Two hundred and fifty years ago this month, a young Scottish engineer took a Sunday walk across Glasgow Green – and changed the world. Thanks to the idea dreamed up by James Watt that Sunday in May 1765, human beings became masters of power generation and so transformed our planet.

At the time, Watt was merely fixated with the problems posed by the primitive and inefficient steam engines that were then being used to pump water from mines, and had already made several futile attempts to improve them. Then, on his Sunday walk, the idea for a new device – which he later called the separate condenser – popped into his mind.

 

It was a notion that would have stunning consequences. The separate condenser changed the steam engine from a crude and inefficient machine into one that became the mainstay of the industrial revolution. Britain was transformed from an agricultural country into a nation of manufacturers.

Today, many scientists believe the processes unleashed by Watt have begun to alter the physical makeup of our planet. After two-and-a-half centuries of spewing out carbon dioxide from plants and factories built in the wake of his condenser’s invention, the atmosphere and crust of the Earth are beginning to be transformed. Watt truly changed the world, it seems.

Indeed, that walk on Glasgow Green remains “one of the best recorded, and most repeated, eureka moments since Archimedes leaped out of his bathtub”, according to William Rosen in his book The Most Powerful Idea in the World: A Story of Steam, Industry and Invention, published in 2010.

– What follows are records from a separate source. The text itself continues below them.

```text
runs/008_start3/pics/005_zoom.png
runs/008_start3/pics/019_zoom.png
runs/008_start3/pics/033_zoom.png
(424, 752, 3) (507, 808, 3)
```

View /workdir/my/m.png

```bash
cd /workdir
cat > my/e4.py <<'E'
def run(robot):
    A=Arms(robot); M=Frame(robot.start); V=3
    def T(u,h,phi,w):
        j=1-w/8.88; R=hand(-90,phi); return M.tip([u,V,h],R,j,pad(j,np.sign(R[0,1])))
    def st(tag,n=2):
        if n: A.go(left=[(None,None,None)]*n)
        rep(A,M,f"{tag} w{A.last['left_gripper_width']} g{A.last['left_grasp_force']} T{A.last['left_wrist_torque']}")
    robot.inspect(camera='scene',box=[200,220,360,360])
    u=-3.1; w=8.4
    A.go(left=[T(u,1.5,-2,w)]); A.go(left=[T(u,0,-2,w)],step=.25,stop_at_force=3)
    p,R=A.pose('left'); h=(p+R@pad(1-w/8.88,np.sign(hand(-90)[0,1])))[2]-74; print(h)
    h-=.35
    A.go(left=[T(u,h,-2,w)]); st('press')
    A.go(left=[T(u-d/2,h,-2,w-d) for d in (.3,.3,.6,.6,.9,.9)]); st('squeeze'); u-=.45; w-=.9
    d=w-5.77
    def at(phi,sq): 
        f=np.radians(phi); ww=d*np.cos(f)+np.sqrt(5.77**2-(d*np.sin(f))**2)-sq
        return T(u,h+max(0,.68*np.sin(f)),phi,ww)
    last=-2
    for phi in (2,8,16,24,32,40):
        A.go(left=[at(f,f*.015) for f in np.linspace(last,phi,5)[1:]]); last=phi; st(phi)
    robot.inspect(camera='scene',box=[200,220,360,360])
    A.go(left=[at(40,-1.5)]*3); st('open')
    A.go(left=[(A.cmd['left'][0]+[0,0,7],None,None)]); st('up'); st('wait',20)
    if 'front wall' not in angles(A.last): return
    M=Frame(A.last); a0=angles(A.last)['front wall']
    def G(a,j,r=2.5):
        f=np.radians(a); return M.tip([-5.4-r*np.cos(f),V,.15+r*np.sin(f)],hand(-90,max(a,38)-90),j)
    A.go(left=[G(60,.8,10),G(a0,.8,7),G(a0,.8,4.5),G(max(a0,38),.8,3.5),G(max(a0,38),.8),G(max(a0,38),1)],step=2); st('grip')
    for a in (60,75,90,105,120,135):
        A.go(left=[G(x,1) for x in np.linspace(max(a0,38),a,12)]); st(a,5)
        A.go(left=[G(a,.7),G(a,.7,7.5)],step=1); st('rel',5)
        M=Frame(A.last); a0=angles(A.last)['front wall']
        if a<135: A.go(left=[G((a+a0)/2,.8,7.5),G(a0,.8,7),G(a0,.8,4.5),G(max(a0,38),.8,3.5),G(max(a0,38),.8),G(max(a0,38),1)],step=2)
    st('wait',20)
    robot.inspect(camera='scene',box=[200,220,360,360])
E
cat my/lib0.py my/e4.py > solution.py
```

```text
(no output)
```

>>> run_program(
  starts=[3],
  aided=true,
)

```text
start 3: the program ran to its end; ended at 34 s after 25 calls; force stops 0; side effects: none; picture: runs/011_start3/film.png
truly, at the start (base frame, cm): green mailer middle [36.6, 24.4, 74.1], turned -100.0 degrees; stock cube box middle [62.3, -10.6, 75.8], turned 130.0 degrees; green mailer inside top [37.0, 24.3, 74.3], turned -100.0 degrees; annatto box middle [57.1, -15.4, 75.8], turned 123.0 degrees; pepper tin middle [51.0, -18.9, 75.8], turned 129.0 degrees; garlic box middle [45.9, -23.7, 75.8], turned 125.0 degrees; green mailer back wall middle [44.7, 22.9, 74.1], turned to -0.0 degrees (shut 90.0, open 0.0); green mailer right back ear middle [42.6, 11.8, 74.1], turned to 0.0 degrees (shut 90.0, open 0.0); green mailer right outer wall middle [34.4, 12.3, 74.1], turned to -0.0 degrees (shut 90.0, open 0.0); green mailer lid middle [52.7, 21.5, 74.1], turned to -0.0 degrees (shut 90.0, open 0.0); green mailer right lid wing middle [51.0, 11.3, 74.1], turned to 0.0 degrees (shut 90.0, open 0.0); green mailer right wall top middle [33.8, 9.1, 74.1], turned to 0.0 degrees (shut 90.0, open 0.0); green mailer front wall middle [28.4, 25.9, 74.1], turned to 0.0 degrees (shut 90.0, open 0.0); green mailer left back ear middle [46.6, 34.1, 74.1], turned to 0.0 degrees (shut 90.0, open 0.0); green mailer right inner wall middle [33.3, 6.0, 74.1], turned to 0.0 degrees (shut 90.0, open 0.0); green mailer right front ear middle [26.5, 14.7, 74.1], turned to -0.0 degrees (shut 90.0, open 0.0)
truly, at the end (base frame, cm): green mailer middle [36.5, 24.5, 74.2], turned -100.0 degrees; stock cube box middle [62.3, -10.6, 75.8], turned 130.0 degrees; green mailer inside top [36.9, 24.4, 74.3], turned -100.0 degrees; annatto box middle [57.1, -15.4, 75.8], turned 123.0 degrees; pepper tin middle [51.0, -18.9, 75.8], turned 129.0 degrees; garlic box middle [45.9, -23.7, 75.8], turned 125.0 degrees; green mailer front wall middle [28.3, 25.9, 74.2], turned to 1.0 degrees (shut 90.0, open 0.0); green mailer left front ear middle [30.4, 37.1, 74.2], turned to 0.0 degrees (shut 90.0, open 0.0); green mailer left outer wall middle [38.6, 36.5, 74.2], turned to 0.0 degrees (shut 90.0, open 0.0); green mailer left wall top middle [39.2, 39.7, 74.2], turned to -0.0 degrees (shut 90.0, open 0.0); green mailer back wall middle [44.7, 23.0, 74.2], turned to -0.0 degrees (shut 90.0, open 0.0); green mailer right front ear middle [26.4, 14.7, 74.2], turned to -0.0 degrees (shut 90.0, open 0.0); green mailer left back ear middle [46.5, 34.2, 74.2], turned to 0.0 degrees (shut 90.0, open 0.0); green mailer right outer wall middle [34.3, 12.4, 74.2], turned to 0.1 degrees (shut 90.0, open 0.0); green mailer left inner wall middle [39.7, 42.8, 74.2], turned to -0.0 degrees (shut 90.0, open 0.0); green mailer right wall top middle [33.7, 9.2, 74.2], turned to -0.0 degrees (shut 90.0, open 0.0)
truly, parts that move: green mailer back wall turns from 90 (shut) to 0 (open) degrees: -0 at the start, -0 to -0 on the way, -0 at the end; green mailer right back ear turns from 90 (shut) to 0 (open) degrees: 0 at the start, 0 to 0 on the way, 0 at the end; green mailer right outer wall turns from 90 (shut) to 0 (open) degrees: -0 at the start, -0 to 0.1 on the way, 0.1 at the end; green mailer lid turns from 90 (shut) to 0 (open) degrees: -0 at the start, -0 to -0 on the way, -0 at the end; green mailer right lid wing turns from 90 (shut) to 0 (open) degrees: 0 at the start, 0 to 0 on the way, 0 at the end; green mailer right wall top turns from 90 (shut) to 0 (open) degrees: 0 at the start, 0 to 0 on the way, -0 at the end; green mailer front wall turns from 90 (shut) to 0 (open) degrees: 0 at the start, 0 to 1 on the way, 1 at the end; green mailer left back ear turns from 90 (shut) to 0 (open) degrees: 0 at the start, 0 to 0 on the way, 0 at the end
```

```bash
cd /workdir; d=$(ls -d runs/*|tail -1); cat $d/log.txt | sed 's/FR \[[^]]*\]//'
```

In 1765, Watt – then an instrument-maker based at Glasgow University – was working on a Newcomen pump, a state-of-the-art device in which steam pushed a piston through a cylinder. Water was then sprayed into the cylinder, cooling it and causing the steam to condense, creating a vacuum behind the piston that sucked it back into its original position. More steam was pumped in and the piston was pushed forward again.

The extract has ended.